Ромашов, может того и не ведая, попал в самое больное место. Кровь прилила к лицу Бекренева.
– Мы делаем все возможное, чтобы ликвидировать бандитов, некоторые из них уже обезврежены, но если находите, что я не подхожу… – Голос Бекренева дрожал от обиды.
– Ты не горячись, Александр Сергеевич. – Голос Ромашова помягчел. – Мы тебе до сих пор доверяли и доверяем. А упрек в твой адрес справедлив. Подумай сам: люди все силы напрягают, чтобы хозяйство поднять, а тут эти мерзавцы путаются. Да и постоянную угрозу они представляют: жгут дома, грабят, убивают. Обнаглели до предела: в активистов, в работников милиции стреляют! Вчера в твоего же Лукина стреляли… Мы не вмешиваемся в вашу оперативную работу – вам лучше знать, как это делается. Но мне кажется, что надо все же искать основную базу бандитов. Наверняка она у них есть. И брать их надо, что называется, тепленьких, расслабленных…
Над последними словами Ромашова следовало подумать. Но есть ли у Борисова основная база? Ведь каждый раз после набегов бандиты уходили по разным направлениям: то в Белоглазовские леса, то в Шумихинские, то в Трухановские… А может быть, для отвода глаз они так петляют? Стоп! Бекренев вспомнил, что в один из последних налетов бандиты отобрали у жителя деревни Михейково Илларионова жернова и утащили их с собой. Значит, натаскали в логово колхозного зерна и собираются и в следующую зиму молоть его, лепешки печь? Жернова долго на себе не потаскаешь, выходит, есть у них основная база. Только бы сесть им на «хвост», и тогда – гнать, гнать без передыху, не отставая ни на шаг.
– Вышли… в Лоскутовском… – только и успел услышать Бекренев в трубке телефона утром следующего дня, как связь прервалась.
«Значит, в Лоскутовском сельсовете, Семеновское болото». – Застегивая на ходу шинель, Бекренев уже спешил к машине, куда грузилась оперативная группа.

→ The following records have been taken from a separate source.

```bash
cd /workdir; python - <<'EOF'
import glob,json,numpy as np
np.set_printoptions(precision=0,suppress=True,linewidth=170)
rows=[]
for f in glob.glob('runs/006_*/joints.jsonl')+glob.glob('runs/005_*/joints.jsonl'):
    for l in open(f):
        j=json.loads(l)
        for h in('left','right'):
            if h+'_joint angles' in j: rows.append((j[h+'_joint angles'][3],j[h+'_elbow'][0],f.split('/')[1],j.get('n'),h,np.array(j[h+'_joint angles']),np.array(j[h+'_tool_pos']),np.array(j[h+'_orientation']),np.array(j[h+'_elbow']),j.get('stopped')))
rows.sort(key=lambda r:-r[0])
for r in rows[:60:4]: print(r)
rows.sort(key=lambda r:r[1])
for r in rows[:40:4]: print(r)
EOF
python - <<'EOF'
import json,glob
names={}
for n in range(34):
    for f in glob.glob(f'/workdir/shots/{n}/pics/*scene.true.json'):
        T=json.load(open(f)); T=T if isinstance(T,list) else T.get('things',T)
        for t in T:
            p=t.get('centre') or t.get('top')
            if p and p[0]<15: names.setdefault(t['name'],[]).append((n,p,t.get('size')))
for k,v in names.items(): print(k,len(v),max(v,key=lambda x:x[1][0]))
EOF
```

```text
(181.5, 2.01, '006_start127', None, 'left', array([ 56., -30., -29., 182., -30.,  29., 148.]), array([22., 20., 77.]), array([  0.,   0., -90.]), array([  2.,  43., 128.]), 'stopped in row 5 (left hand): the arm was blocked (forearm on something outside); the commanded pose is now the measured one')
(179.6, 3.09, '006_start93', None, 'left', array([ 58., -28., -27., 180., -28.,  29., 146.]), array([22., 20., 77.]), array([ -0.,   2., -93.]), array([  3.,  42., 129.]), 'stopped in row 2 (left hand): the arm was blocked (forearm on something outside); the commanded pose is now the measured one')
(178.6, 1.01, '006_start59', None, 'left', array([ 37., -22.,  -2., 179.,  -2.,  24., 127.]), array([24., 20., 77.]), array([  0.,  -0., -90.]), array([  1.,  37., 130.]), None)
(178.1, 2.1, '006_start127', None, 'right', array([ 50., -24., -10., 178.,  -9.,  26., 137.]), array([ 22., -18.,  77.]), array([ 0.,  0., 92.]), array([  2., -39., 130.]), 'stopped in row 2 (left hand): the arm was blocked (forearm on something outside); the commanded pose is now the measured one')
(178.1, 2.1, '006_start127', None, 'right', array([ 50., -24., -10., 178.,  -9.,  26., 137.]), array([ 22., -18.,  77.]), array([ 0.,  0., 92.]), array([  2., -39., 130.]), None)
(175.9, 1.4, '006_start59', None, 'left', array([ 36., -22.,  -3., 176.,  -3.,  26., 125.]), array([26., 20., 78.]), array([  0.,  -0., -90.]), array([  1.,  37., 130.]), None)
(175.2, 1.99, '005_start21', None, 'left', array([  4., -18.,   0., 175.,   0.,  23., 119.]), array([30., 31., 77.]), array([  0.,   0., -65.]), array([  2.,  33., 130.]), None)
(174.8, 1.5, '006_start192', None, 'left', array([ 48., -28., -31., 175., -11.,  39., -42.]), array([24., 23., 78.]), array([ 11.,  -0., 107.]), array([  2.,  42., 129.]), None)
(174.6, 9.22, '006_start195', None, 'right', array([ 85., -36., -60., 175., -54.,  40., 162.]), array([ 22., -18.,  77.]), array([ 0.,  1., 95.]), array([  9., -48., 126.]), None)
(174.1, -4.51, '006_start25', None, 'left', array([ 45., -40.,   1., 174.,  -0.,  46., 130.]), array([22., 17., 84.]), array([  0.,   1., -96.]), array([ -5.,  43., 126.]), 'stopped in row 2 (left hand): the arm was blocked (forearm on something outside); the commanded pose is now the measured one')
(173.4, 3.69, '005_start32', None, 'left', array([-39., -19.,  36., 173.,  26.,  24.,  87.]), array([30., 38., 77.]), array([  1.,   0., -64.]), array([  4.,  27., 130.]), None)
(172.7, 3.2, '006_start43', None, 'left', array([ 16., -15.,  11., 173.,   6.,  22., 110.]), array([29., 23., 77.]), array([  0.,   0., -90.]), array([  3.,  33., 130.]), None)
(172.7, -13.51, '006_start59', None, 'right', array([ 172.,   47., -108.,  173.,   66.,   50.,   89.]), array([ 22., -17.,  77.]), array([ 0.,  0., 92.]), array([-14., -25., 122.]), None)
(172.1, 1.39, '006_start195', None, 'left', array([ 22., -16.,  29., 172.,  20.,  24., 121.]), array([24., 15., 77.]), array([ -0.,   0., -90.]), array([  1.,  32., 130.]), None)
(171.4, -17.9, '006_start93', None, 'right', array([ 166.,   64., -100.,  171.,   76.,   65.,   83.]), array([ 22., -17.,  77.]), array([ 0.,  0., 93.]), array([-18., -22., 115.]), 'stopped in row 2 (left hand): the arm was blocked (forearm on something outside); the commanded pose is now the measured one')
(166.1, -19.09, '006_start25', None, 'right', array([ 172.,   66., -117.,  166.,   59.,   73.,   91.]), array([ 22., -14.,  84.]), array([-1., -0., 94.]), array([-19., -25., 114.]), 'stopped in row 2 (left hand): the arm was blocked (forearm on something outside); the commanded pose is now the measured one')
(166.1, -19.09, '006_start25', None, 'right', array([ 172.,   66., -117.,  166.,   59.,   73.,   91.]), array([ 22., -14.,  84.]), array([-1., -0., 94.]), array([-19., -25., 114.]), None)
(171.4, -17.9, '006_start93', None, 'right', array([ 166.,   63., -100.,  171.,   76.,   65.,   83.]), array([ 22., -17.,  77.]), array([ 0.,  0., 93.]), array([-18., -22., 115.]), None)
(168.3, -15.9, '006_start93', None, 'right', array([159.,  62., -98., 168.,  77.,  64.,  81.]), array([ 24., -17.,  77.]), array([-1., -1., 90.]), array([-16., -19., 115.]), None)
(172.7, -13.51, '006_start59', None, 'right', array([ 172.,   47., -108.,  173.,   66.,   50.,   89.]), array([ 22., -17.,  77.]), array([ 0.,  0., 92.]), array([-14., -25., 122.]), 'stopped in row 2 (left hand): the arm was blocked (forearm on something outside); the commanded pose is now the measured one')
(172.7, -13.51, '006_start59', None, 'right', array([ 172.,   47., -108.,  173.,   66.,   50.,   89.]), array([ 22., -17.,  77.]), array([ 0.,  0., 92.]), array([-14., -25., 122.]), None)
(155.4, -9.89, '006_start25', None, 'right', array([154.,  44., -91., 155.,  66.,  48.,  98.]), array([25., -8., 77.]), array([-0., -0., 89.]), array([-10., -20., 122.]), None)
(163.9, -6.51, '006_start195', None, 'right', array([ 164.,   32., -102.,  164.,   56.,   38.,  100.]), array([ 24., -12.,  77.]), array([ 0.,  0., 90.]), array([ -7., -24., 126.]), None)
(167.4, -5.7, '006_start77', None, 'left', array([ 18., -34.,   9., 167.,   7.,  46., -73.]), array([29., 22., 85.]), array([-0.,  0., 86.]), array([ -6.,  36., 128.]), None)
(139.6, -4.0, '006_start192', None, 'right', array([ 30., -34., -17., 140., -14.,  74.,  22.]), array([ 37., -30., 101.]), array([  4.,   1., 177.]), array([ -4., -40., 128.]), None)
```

Бандиты успели побывать в ближайшей от Семеновского болота деревне, взломать заготпункт сельпо. Заметили они опасность для себя поздно, и сейчас чекисты наступали буквально на пятки «лесным братьям». На подмороженной утренником земле беглецы следов не оставляли. Но что это? – лейтенант Степанов поднял с земли пучок пакли, испачканный яичным желтком.
– С заготпункта это, – внимательно рассмотрев паклю, определил он. – Яички там были, в паклю завернутые. Раздавлено одно и уронено, правильный путь держим.
Еще сто метров… Вот и Семеновское болото, раскинувшееся на десятки километров. Джек бестолково метался взад-вперед по топкому, как озерные закраины, берегу болота, скулил. Неужели опять утеряли след? Хоть плачь с досады.
– Сюда, товарищ капитан! – Старшина Сковорода, стоя по колено в воде и раздвинув руками камыши, показывал на кладку из жердей, уложенную на толстые рогатины.
Балансируя на скользких жердинах, чекисты цепочкой двинулись вперед. Двадцать метров, десять, и вот оно, логово, основная база «лесных братьев!»
На небольшой возвышенности – островке – землянка, крытая дерном, и рядом – шалаш. Сдерживая дыхание, подошли вплотную к землянке, из-за низкой двери – приглушенные землей голоса и патефон – крутилось какое-то старинное танго.
– Вышибить дверь! – приказал Бекренев.
Дневной свет хлынул в подземелье, и перед чекистами разом предстали серые, замершие в испуге лица последних «лесных братьев».
Вечером того же дня в отдел ББ ушло спецдонесение: «Банда Борисова полностью ликвидирована. Изъято 2 автомата, 3 немецких винтовки, 2 охотничьих ружья, 13 гранат, 584 патрона, патефон с пластинками, 123 других предмета обихода. Капитан Бекренев».
«За умелую организацию мероприятий по ликвидации вооруженной банды и проявленную при этом личную отвагу наградить начальника Опочецкого РОМВД Великолукской области капитана милиции Бекренева А. С. именным оружием».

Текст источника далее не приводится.